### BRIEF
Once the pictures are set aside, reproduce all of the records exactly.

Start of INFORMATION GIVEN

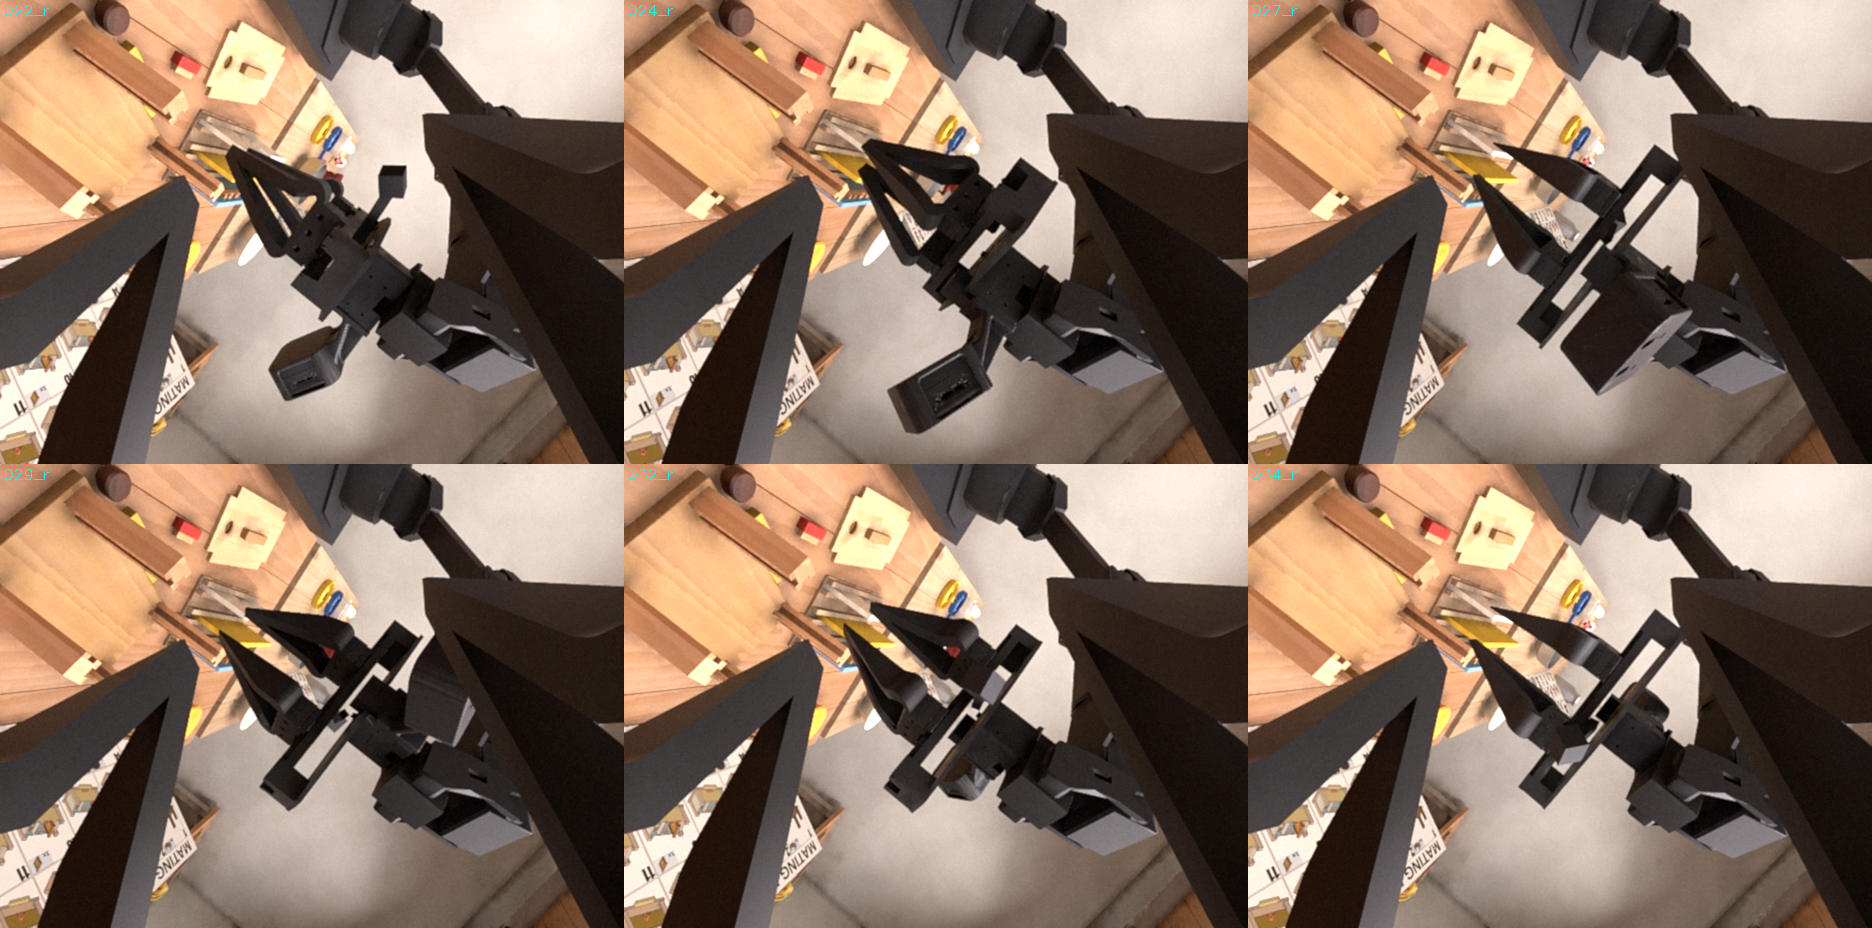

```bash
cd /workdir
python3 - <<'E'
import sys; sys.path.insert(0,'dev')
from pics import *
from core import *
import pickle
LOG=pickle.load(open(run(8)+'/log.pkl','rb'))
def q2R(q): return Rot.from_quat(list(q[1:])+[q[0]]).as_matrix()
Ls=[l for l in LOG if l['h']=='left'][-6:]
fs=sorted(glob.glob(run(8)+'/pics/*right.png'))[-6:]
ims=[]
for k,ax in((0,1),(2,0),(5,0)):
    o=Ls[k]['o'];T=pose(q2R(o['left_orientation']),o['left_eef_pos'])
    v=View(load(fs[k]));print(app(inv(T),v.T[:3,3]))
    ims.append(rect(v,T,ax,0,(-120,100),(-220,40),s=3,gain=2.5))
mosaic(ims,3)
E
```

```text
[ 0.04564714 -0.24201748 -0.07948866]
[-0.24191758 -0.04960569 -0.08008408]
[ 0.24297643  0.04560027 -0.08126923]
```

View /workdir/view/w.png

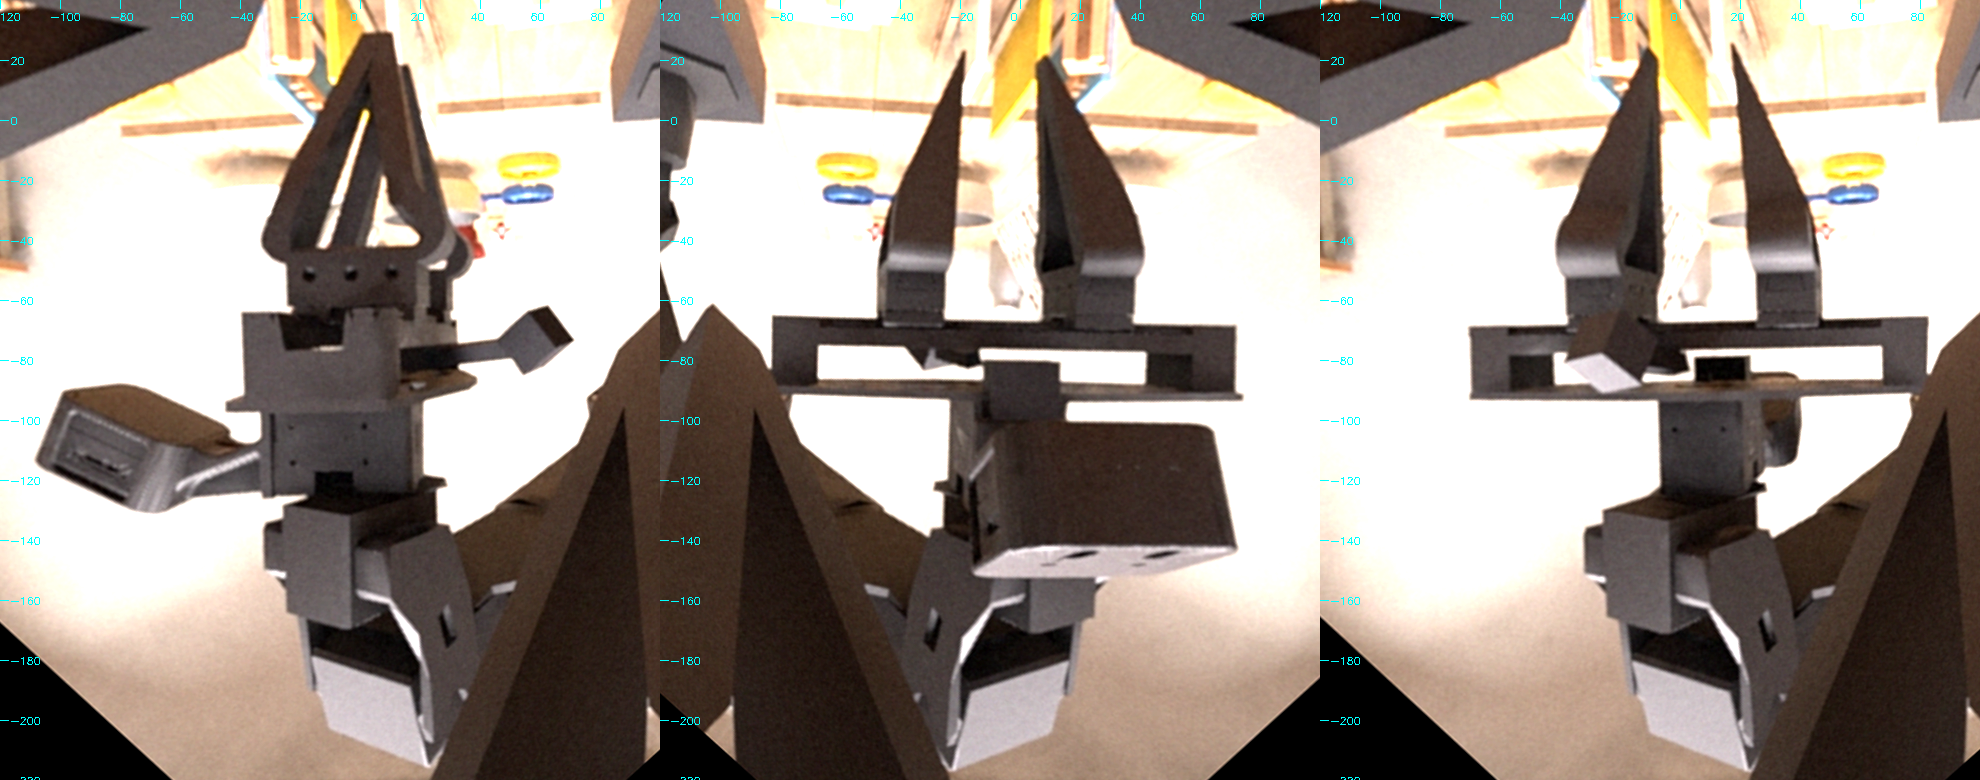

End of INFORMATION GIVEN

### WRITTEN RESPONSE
```bash
cd /workdir
python3 - <<'E'
import sys; sys.path.insert(0,'dev')
from pics import *
from core import *
import pickle
LOG=pickle.load(open(run(8)+'/log.pkl','rb'))
def q2R(q): return Rot.from_quat(list(q[1:])+[q[0]]).as_matrix()
Ls=[l for l in LOG if l['h']=='left'][-6:]
fs=sorted(glob.glob(run(8)+'/pics/*right.png'))[-6:]
ims=[]
for k,ax in((0,1),(2,0),(5,0)):
    o=Ls[k]['o'];T=pose(q2R(o['left_orientation']),o['left_eef_pos'])
    v=View(load(fs[k]));print(app(inv(T),v.T[:3,3]))
    ims.append(rect(v,T,ax,0,(-120,100),(-220,40),s=3,gain=2.5))
mosaic(ims,3)
E
```

```text
[ 0.04564714 -0.24201748 -0.07948866]
[-0.24191758 -0.04960569 -0.08008408]
[ 0.24297643  0.04560027 -0.08126923]
```

View /workdir/view/w.png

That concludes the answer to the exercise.